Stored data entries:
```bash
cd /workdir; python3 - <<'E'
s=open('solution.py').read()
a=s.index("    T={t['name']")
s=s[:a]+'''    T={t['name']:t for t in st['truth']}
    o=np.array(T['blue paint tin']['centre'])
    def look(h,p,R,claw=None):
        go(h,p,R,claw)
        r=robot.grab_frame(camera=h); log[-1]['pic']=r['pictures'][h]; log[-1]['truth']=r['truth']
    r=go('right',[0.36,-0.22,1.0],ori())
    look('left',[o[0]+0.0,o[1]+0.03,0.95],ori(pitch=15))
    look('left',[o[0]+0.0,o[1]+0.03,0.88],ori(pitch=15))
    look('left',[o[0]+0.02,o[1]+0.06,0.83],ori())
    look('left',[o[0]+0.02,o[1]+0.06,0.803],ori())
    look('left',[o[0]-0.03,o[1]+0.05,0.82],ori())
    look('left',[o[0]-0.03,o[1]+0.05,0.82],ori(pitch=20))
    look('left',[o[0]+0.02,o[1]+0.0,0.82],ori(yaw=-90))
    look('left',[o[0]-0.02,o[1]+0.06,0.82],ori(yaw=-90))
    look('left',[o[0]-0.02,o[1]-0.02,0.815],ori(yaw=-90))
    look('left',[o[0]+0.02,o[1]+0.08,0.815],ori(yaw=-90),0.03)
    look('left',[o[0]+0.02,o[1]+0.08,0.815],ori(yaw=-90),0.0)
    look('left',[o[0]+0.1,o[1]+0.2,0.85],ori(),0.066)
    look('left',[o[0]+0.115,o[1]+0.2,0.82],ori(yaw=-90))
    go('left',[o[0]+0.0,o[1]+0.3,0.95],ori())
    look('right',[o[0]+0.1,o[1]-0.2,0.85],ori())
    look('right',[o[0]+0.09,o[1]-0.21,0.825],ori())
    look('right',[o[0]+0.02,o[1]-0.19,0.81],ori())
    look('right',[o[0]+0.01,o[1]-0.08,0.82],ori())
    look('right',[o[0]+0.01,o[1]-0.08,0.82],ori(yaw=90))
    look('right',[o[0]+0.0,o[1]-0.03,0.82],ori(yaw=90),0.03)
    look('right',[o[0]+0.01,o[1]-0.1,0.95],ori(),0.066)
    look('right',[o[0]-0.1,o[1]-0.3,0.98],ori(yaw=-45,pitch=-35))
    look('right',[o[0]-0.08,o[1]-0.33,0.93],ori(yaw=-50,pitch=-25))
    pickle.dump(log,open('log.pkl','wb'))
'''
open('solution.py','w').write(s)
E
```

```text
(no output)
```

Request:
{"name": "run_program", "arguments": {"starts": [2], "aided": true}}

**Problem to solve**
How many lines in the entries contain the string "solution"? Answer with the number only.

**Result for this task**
2